Tuesday, March 10, 2015

Planning The Perfect Routine (or, when bunnies are bound to attack)

It was a whopping 50 degrees here in northern Wisconsin and felt downright hot outside. Such a departure from the previous -20 degree nights and 5 degree days. We actually popped a window and felt warm, fresh air for the first time since September.

Spring, for me, means the arrival of warmer weather, puddles, and happier dispositions. It also marks my annual "getting out of here" vacation.

I'll be gone all next week (hint, hint: no new blog post next week - take a break for yourself, too) catching some much needed warmer temps in the southern portion of the USA.

To prepare for this trip, I had to write something new. A care instruction sheet for the person watching my rabbit while I'm away.

It was not more than a page and consisted mostly of bullet points detailing her morning, afternoon, and evening routines, and yet, it was one of the most important pieces I'd ever written. Without this care instruction sheet, the bunny-sitter would have no idea how to properly care for Bun. Without being able to read through her routine, the sitter would not understand why Bun was biting his ankles profusely at seven o'clock in the evening. Without a perfectly understandable and direct care sheet, the unneeded stress inflicted upon the sitter and my Bun would be immense.

And it hit me that something so mundane as writing out a daily routine could mean a great deal if done improperly.

In the moment I reread the care instructions before printing a few copies (in case the first copy was lost, then the backup lost, and the backup's backup lost) I thought of my protagonists daily routines. No doubt he/she has one. Perhaps it's like my rabbit's and takes up, in single spaced font, an entire page. Perhaps their routine is less of an all-day occurrence and more of a morning ritual and bedtime custom.

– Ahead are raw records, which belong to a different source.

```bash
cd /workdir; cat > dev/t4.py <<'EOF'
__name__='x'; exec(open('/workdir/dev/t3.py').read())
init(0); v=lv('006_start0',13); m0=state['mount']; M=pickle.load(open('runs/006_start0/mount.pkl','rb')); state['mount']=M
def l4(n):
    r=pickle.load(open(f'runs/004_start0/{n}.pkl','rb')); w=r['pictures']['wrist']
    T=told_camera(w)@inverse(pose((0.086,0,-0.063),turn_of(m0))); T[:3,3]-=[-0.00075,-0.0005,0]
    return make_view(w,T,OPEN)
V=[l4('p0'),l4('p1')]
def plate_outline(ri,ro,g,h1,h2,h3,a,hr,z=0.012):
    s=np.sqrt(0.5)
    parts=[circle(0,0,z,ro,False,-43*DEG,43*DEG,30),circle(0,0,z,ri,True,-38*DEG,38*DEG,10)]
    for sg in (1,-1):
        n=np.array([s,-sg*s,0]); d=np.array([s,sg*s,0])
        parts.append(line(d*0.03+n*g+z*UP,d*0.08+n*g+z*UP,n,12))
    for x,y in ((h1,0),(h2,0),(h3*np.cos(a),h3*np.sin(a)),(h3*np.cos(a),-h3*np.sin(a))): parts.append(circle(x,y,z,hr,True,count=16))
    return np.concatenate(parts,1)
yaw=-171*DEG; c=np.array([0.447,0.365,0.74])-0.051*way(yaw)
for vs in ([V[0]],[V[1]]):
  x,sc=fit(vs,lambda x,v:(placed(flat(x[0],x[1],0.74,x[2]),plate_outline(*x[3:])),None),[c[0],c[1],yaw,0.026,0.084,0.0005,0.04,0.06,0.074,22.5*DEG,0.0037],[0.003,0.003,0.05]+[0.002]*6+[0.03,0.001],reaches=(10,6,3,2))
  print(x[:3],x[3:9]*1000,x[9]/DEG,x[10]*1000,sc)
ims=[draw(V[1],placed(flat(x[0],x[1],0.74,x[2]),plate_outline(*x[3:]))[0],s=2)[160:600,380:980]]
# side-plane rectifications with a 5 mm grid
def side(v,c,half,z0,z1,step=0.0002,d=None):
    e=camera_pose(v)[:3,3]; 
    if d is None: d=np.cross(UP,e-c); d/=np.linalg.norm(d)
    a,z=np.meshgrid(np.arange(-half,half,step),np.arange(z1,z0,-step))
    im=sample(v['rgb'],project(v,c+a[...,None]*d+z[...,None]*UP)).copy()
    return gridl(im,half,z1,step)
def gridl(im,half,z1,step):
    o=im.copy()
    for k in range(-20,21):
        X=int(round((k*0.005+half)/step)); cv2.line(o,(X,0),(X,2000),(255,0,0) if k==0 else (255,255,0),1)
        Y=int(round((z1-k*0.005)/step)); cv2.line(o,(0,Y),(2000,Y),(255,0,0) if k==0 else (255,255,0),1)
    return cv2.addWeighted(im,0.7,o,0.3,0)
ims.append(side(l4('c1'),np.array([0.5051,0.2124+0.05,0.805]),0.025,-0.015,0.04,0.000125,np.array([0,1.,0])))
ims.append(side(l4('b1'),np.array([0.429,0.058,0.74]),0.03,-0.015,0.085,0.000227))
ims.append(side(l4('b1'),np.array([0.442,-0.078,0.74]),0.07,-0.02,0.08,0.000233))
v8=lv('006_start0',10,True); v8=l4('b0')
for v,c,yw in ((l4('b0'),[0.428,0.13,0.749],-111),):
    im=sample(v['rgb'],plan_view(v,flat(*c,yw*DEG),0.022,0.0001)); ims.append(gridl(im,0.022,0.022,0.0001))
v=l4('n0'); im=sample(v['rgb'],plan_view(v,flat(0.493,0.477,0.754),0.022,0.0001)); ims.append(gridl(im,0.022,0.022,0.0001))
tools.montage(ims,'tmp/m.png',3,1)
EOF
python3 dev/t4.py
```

Perhaps your protagonists lives are so unpredictable that they are reduced to single days in a week - I do laundry on Saturday...I eat fish on Fridays...I get coffee the first Monday of every month...no post on Sundays.

Whatever it is, your protagonists, like my Bun, expect their daily routine to go uninterrupted. And it is when there is an interruption that we have a story on our hands.


So, here's the steps I want you to take:

1. Write down your protagonist's daily routine. If it was the best, most predictable week of their lives, what would they do in the morning, afternoon, and evening of every day? What would their "normal" look like.

2. Implement your inciting incident. What throws the routine out of whack?

3. Document how this will interrupt the protagonist's natural flow of their routine. How will they react to this? What will they do to get things back to their normal?


Trust me, it's one thing to think you know their routine and quite another to have it sitting in front of you. When writing out Bun's routine, I'd thought it'd be simple: feed her this food at this time, clean her soiled litter box, give her cuddles, etc. But actually writing it out in detail caused me to truly focus on how much of a scientific method we have to our coexistence. Your protagonists will have this as well if you intend to make them real, tangible, believable people.

As the weather warms and you air out your house, take the time to stop and air out your novel and its main characters, too. Dive deep into what makes them them. If you do it now, it'll save you a lot of headaches down the road when you're revising for the umpteenth time and still can't get Janet's reaction to event X down pat, or when you're on a twenty-hour car ride to another state and the rabbit sitter can't find the correct bag of veg in the fridge to feed your starving Bun.

Do your planning now. Reap the rewards and relaxation later.